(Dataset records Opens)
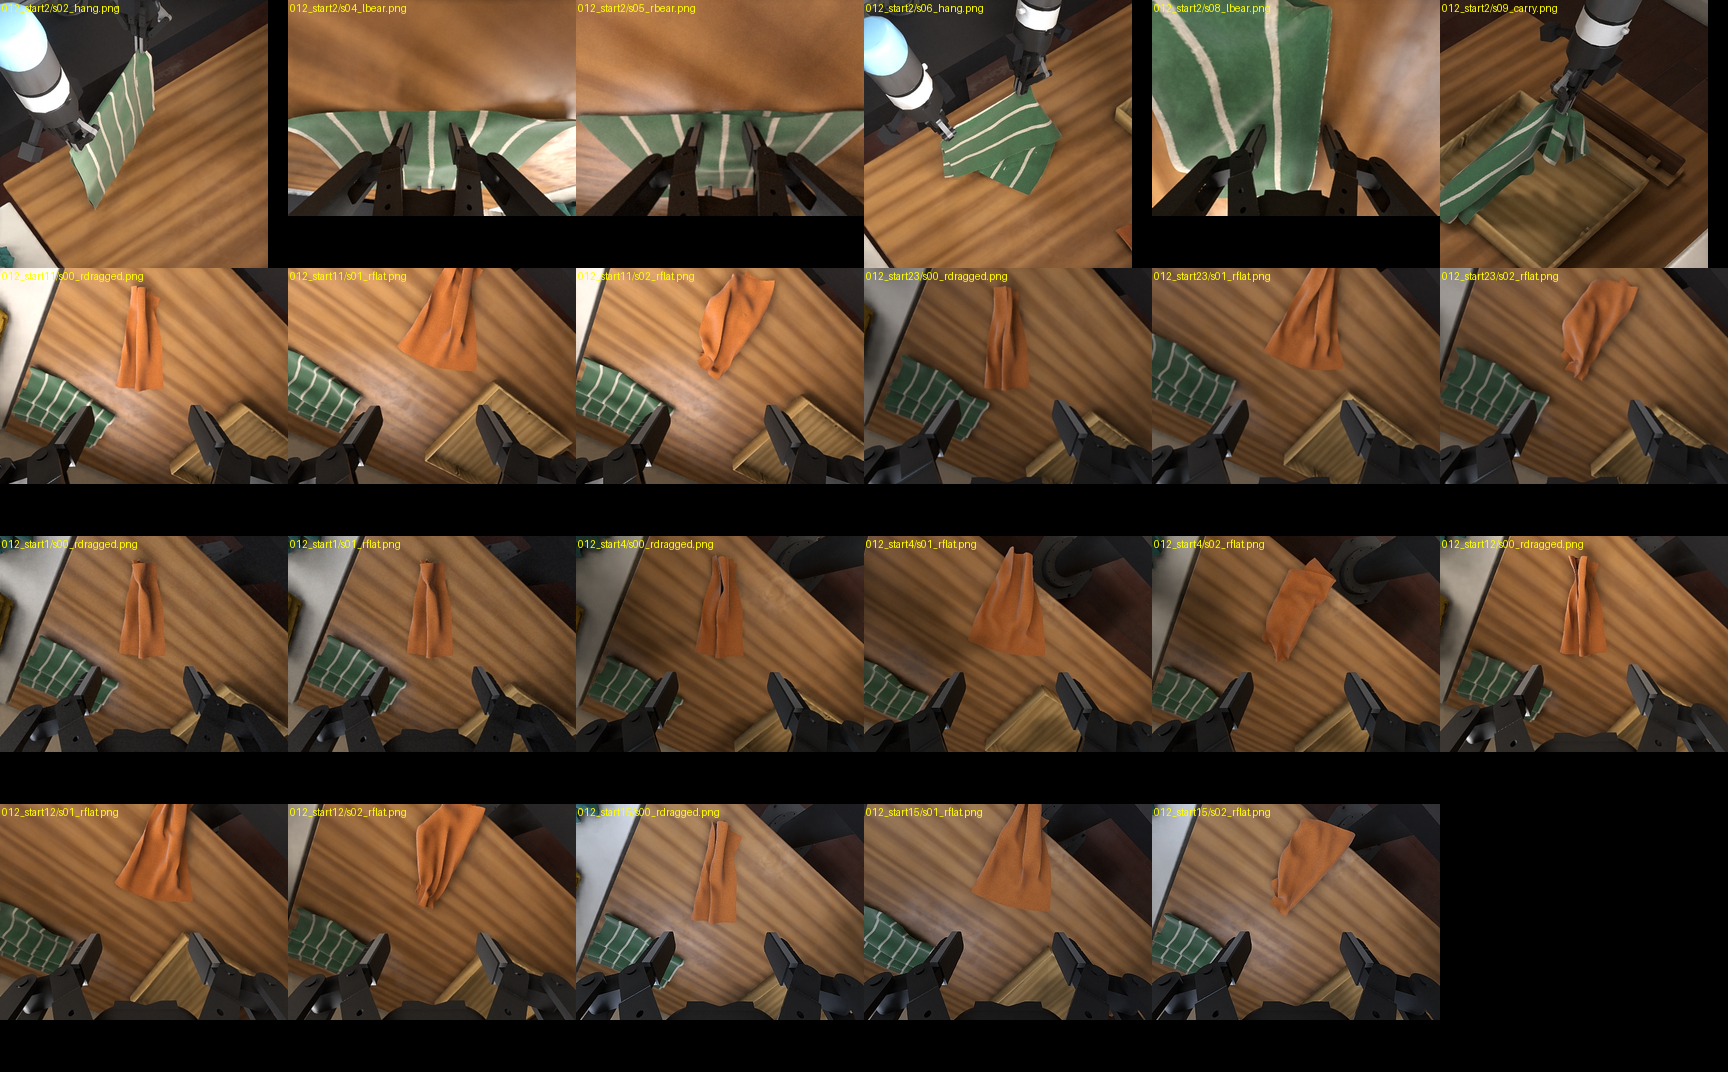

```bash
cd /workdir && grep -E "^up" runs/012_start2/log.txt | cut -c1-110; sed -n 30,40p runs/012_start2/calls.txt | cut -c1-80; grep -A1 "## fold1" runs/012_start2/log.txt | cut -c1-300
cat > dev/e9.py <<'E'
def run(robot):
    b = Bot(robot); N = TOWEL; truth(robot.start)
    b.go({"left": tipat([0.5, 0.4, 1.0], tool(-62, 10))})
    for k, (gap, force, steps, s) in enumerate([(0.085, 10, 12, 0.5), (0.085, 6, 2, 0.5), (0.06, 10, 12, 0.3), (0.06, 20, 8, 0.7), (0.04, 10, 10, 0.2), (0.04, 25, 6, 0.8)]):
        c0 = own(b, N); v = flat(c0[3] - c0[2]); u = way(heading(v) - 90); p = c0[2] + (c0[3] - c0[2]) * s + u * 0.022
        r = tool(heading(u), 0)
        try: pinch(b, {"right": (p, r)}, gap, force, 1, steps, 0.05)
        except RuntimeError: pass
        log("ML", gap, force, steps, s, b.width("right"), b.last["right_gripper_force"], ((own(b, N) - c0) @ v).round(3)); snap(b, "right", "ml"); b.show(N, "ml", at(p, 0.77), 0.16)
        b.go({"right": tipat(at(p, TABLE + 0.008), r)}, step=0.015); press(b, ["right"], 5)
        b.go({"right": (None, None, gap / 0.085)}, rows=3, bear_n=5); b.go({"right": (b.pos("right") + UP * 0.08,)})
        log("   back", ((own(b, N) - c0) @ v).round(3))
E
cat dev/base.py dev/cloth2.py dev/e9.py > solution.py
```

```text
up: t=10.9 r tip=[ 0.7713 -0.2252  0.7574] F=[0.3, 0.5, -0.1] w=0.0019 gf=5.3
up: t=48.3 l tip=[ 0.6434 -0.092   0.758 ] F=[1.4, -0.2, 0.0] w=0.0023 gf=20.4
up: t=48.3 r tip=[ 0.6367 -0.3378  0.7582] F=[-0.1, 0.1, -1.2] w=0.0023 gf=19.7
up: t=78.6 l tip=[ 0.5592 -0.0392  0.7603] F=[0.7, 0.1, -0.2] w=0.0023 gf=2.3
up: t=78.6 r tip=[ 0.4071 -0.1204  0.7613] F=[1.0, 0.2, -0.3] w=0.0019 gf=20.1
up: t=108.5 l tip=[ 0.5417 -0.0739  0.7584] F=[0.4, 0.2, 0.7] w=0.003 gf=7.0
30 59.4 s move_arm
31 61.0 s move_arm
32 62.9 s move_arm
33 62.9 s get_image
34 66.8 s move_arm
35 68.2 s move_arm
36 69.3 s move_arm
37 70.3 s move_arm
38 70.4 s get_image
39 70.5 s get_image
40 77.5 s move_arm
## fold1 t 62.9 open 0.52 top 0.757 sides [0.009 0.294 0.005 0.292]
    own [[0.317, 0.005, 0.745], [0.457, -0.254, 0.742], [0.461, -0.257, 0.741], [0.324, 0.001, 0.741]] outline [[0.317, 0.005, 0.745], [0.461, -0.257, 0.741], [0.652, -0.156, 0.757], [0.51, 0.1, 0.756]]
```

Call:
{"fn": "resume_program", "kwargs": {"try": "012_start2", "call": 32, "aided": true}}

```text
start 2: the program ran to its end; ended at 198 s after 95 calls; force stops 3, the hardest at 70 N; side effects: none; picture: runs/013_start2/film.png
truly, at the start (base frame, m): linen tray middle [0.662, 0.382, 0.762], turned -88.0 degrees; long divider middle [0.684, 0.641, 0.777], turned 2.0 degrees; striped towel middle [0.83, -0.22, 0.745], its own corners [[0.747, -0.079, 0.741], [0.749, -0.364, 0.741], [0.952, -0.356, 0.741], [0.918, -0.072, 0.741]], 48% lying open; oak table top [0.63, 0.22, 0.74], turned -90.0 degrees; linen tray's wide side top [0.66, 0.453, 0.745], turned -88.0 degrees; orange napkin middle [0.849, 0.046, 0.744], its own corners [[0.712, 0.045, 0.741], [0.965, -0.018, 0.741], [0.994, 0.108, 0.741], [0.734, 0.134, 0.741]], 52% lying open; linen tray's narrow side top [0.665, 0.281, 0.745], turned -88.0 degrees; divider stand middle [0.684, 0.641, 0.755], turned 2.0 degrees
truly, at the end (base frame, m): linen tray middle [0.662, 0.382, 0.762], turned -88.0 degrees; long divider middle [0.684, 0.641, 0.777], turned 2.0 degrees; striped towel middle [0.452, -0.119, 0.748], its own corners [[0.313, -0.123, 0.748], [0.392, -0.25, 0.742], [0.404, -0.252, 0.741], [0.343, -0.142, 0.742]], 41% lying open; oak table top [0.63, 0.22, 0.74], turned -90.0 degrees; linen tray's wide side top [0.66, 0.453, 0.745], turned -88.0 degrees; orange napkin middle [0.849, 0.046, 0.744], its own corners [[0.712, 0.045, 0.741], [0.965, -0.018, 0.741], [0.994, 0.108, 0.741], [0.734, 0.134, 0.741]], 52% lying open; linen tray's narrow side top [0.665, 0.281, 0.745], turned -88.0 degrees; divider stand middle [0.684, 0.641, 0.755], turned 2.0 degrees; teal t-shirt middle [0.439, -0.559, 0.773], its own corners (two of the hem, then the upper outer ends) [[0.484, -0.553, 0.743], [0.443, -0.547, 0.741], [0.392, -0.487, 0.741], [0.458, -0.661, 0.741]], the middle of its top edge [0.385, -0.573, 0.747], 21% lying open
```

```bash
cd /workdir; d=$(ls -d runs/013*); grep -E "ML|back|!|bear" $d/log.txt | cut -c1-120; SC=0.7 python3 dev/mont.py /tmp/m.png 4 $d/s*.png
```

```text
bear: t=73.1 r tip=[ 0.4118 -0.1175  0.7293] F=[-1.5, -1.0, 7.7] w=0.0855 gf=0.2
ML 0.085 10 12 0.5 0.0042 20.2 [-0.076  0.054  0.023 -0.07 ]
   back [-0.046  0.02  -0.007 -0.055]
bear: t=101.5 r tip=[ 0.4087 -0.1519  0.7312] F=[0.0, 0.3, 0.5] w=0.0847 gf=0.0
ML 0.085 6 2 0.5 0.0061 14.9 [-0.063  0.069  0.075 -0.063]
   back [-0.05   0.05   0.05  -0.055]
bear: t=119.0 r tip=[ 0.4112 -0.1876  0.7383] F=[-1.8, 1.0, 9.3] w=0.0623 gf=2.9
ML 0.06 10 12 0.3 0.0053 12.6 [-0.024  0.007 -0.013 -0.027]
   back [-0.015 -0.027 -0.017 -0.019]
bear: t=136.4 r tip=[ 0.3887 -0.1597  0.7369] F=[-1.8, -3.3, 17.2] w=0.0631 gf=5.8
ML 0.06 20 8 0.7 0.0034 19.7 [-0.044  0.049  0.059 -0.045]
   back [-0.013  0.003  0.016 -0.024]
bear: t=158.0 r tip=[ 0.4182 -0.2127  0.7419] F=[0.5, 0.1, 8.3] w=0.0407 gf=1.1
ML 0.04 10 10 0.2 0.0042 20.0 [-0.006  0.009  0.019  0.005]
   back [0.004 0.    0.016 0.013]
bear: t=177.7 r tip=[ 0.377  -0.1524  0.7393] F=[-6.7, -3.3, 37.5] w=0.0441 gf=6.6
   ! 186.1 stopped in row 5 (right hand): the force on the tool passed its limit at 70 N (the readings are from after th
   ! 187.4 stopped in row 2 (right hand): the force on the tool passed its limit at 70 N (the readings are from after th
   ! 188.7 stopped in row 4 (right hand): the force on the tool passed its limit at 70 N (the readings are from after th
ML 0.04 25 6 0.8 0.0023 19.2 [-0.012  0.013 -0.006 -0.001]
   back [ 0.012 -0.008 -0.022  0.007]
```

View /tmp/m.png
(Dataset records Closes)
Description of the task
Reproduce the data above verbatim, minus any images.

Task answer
```bash
cd /workdir && grep -E "^up" runs/012_start2/log.txt | cut -c1-110; sed -n 30,40p runs/012_start2/calls.txt | cut -c1-80; grep -A1 "## fold1" runs/012_start2/log.txt | cut -c1-300
cat > dev/e9.py <<'E'
def run(robot):
    b = Bot(robot); N = TOWEL; truth(robot.start)
    b.go({"left": tipat([0.5, 0.4, 1.0], tool(-62, 10))})
    for k, (gap, force, steps, s) in enumerate([(0.085, 10, 12, 0.5), (0.085, 6, 2, 0.5), (0.06, 10, 12, 0.3), (0.06, 20, 8, 0.7), (0.04, 10, 10, 0.2), (0.04, 25, 6, 0.8)]):
        c0 = own(b, N); v = flat(c0[3] - c0[2]); u = way(heading(v) - 90); p = c0[2] + (c0[3] - c0[2]) * s + u * 0.022
        r = tool(heading(u), 0)
        try: pinch(b, {"right": (p, r)}, gap, force, 1, steps, 0.05)
        except RuntimeError: pass
        log("ML", gap, force, steps, s, b.width("right"), b.last["right_gripper_force"], ((own(b, N) - c0) @ v).round(3)); snap(b, "right", "ml"); b.show(N, "ml", at(p, 0.77), 0.16)
        b.go({"right": tipat(at(p, TABLE + 0.008), r)}, step=0.015); press(b, ["right"], 5)
        b.go({"right": (None, None, gap / 0.085)}, rows=3, bear_n=5); b.go({"right": (b.pos("right") + UP * 0.08,)})
        log("   back", ((own(b, N) - c0) @ v).round(3))
E
cat dev/base.py dev/cloth2.py dev/e9.py > solution.py
```

```text
up: t=10.9 r tip=[ 0.7713 -0.2252  0.7574] F=[0.3, 0.5, -0.1] w=0.0019 gf=5.3
up: t=48.3 l tip=[ 0.6434 -0.092   0.758 ] F=[1.4, -0.2, 0.0] w=0.0023 gf=20.4
up: t=48.3 r tip=[ 0.6367 -0.3378  0.7582] F=[-0.1, 0.1, -1.2] w=0.0023 gf=19.7
up: t=78.6 l tip=[ 0.5592 -0.0392  0.7603] F=[0.7, 0.1, -0.2] w=0.0023 gf=2.3
up: t=78.6 r tip=[ 0.4071 -0.1204  0.7613] F=[1.0, 0.2, -0.3] w=0.0019 gf=20.1
up: t=108.5 l tip=[ 0.5417 -0.0739  0.7584] F=[0.4, 0.2, 0.7] w=0.003 gf=7.0
30 59.4 s move_arm
31 61.0 s move_arm
32 62.9 s move_arm
33 62.9 s get_image
34 66.8 s move_arm
35 68.2 s move_arm
36 69.3 s move_arm
37 70.3 s move_arm
38 70.4 s get_image
39 70.5 s get_image
40 77.5 s move_arm
## fold1 t 62.9 open 0.52 top 0.757 sides [0.009 0.294 0.005 0.292]
    own [[0.317, 0.005, 0.745], [0.457, -0.254, 0.742], [0.461, -0.257, 0.741], [0.324, 0.001, 0.741]] outline [[0.317, 0.005, 0.745], [0.461, -0.257, 0.741], [0.652, -0.156, 0.757], [0.51, 0.1, 0.756]]
```

Call:
{"fn": "resume_program", "kwargs": {"try": "012_start2", "call": 32, "aided": true}}

```text
start 2: the program ran to its end; ended at 198 s after 95 calls; force stops 3, the hardest at 70 N; side effects: none; picture: runs/013_start2/film.png
truly, at the start (base frame, m): linen tray middle [0.662, 0.382, 0.762], turned -88.0 degrees; long divider middle [0.684, 0.641, 0.777], turned 2.0 degrees; striped towel middle [0.83, -0.22, 0.745], its own corners [[0.747, -0.079, 0.741], [0.749, -0.364, 0.741], [0.952, -0.356, 0.741], [0.918, -0.072, 0.741]], 48% lying open; oak table top [0.63, 0.22, 0.74], turned -90.0 degrees; linen tray's wide side top [0.66, 0.453, 0.745], turned -88.0 degrees; orange napkin middle [0.849, 0.046, 0.744], its own corners [[0.712, 0.045, 0.741], [0.965, -0.018, 0.741], [0.994, 0.108, 0.741], [0.734, 0.134, 0.741]], 52% lying open; linen tray's narrow side top [0.665, 0.281, 0.745], turned -88.0 degrees; divider stand middle [0.684, 0.641, 0.755], turned 2.0 degrees
truly, at the end (base frame, m): linen tray middle [0.662, 0.382, 0.762], turned -88.0 degrees; long divider middle [0.684, 0.641, 0.777], turned 2.0 degrees; striped towel middle [0.452, -0.119, 0.748], its own corners [[0.313, -0.123, 0.748], [0.392, -0.25, 0.742], [0.404, -0.252, 0.741], [0.343, -0.142, 0.742]], 41% lying open; oak table top [0.63, 0.22, 0.74], turned -90.0 degrees; linen tray's wide side top [0.66, 0.453, 0.745], turned -88.0 degrees; orange napkin middle [0.849, 0.046, 0.744], its own corners [[0.712, 0.045, 0.741], [0.965, -0.018, 0.741], [0.994, 0.108, 0.741], [0.734, 0.134, 0.741]], 52% lying open; linen tray's narrow side top [0.665, 0.281, 0.745], turned -88.0 degrees; divider stand middle [0.684, 0.641, 0.755], turned 2.0 degrees; teal t-shirt middle [0.439, -0.559, 0.773], its own corners (two of the hem, then the upper outer ends) [[0.484, -0.553, 0.743], [0.443, -0.547, 0.741], [0.392, -0.487, 0.741], [0.458, -0.661, 0.741]], the middle of its top edge [0.385, -0.573, 0.747], 21% lying open
```

```bash
cd /workdir; d=$(ls -d runs/013*); grep -E "ML|back|!|bear" $d/log.txt | cut -c1-120; SC=0.7 python3 dev/mont.py /tmp/m.png 4 $d/s*.png
```

```text
bear: t=73.1 r tip=[ 0.4118 -0.1175  0.7293] F=[-1.5, -1.0, 7.7] w=0.0855 gf=0.2
ML 0.085 10 12 0.5 0.0042 20.2 [-0.076  0.054  0.023 -0.07 ]
   back [-0.046  0.02  -0.007 -0.055]
bear: t=101.5 r tip=[ 0.4087 -0.1519  0.7312] F=[0.0, 0.3, 0.5] w=0.0847 gf=0.0
ML 0.085 6 2 0.5 0.0061 14.9 [-0.063  0.069  0.075 -0.063]
   back [-0.05   0.05   0.05  -0.055]
bear: t=119.0 r tip=[ 0.4112 -0.1876  0.7383] F=[-1.8, 1.0, 9.3] w=0.0623 gf=2.9
ML 0.06 10 12 0.3 0.0053 12.6 [-0.024  0.007 -0.013 -0.027]
   back [-0.015 -0.027 -0.017 -0.019]
bear: t=136.4 r tip=[ 0.3887 -0.1597  0.7369] F=[-1.8, -3.3, 17.2] w=0.0631 gf=5.8
ML 0.06 20 8 0.7 0.0034 19.7 [-0.044  0.049  0.059 -0.045]
   back [-0.013  0.003  0.016 -0.024]
bear: t=158.0 r tip=[ 0.4182 -0.2127  0.7419] F=[0.5, 0.1, 8.3] w=0.0407 gf=1.1
ML 0.04 10 10 0.2 0.0042 20.0 [-0.006  0.009  0.019  0.005]
   back [0.004 0.    0.016 0.013]
bear: t=177.7 r tip=[ 0.377  -0.1524  0.7393] F=[-6.7, -3.3, 37.5] w=0.0441 gf=6.6
   ! 186.1 stopped in row 5 (right hand): the force on the tool passed its limit at 70 N (the readings are from after th
   ! 187.4 stopped in row 2 (right hand): the force on the tool passed its limit at 70 N (the readings are from after th
   ! 188.7 stopped in row 4 (right hand): the force on the tool passed its limit at 70 N (the readings are from after th
ML 0.04 25 6 0.8 0.0023 19.2 [-0.012  0.013 -0.006 -0.001]
   back [ 0.012 -0.008 -0.022  0.007]
```

View /tmp/m.png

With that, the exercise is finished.